Glover on the other hand takes a more ‘no turning back’ approach. For him, the Coalition strategy is absolutely right- share the pain as pain there must be. And he warns the left against knee-jerk oppositionalism:

“The left is beginning to smell like sour yoghurt, a long moan against the world as it is and how the last government left it. The problem is not that Labour is heading towards interesting ideological isolation. The varied shades from pale pink to light magenta in which its serious candidates are painting themselves are not socialism. The problem is that the party is being bundled up in all sorts of shallow resentments and is assuming that the public will share this negativity.”

He also makes the extremely astute observation:

“UK politics is often characterised as a contest for the centre ground, but that misdescribes the nature of the quest. Centrism implies banality, but I don’t think voters want their governments to be mundane. There is a willingness to endorse radical action if it is explained and if it looks practicable.”

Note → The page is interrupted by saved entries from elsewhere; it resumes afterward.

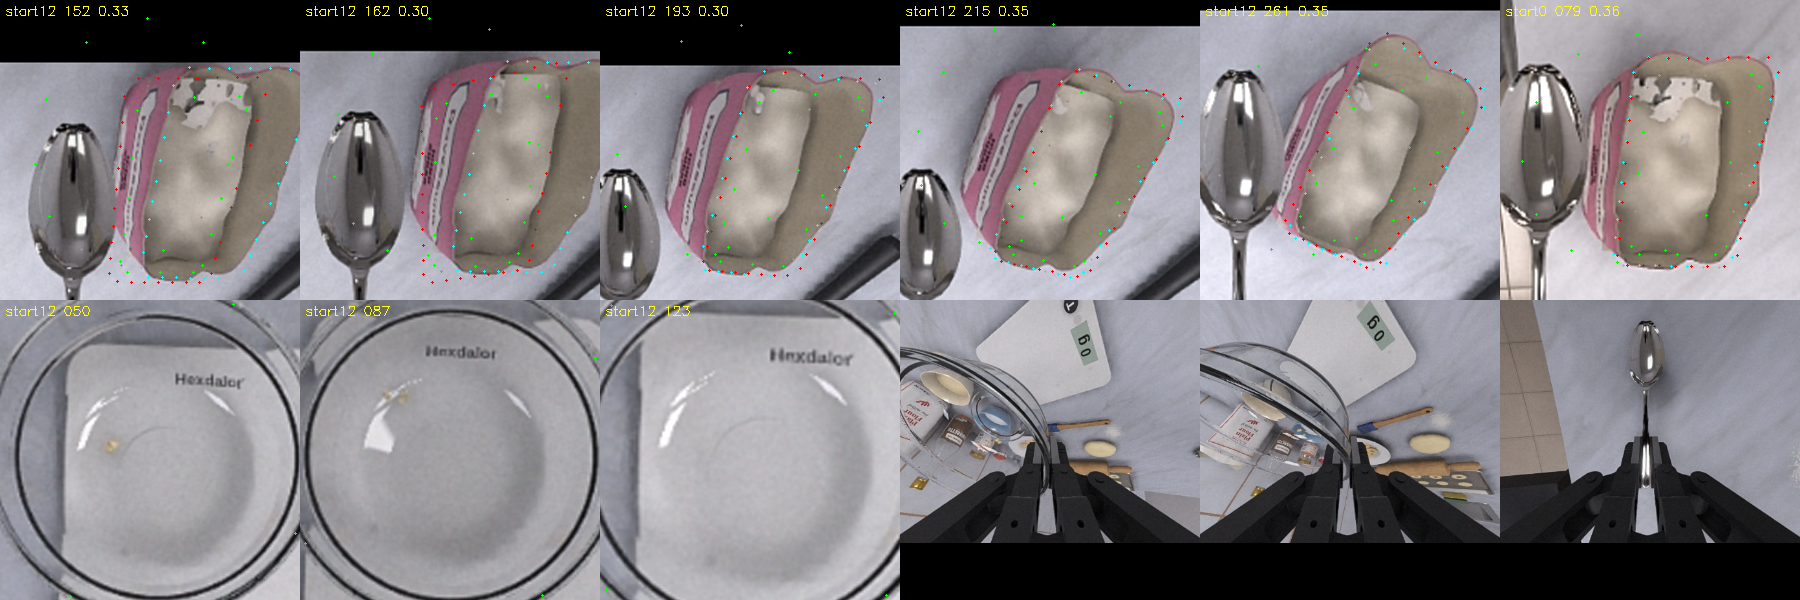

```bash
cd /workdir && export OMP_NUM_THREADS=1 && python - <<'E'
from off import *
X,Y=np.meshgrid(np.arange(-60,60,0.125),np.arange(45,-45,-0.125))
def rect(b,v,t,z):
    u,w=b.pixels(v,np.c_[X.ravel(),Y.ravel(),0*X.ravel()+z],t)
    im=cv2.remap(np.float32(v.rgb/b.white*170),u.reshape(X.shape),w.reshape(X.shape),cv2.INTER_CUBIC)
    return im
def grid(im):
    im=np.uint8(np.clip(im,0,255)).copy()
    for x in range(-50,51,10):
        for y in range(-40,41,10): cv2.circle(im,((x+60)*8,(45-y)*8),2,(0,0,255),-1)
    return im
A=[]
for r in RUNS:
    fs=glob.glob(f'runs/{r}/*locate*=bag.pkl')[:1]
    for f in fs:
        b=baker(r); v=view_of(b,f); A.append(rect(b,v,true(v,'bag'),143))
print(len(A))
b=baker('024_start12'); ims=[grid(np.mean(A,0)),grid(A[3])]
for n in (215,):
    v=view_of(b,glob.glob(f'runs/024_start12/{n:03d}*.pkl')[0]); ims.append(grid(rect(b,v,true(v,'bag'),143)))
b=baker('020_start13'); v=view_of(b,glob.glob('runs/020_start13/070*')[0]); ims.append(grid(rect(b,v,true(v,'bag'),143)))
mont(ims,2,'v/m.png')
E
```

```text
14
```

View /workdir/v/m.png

Labour would do well to heed this insight in its forthcoming renewal.

So who is right: Jackie Ashley or Julian Glover? In a sense they both are. Ashley is right that Labour must provide sound, grounded opposition to the Coalition and its economic and fiscal approach. Simply saying that it will go as far as the last Government just sounds irrelevant- no matter how loudly it is shouted. There is a left alternative if, in the words of Glover, it is explained and practicable. But simply sticking to its guns on the deficit means that Labour will not be listened to when it’s doing the explaining! This is not the same thing as Labour not opposing what is wrong, damaging and avoidable. It it does not then who will?

Glover’s analysis ultimately provides Labour with the stronger strategic insights. While the temptation is to simply pour scorn and hot oil on the Coalition and all its works, it will keep Labour locked in the past in the minds of voters. There are some tactical attractions to this. But it is ultimately a strategic dead end. There is a simply truism of British politics: parties win elections when they are seen as the future rather than the past. And Labour currently sounds very much like the past.

Labour, therefore, needs to follow Jackie Ashley on the need for constructive and well thought out opposition yet realise that the Glover strategy is the one that is of the most long-term use. When Labour is once again seen as the future, then it will be a viable alternative for Government once again. It has not even begun that journey as yet.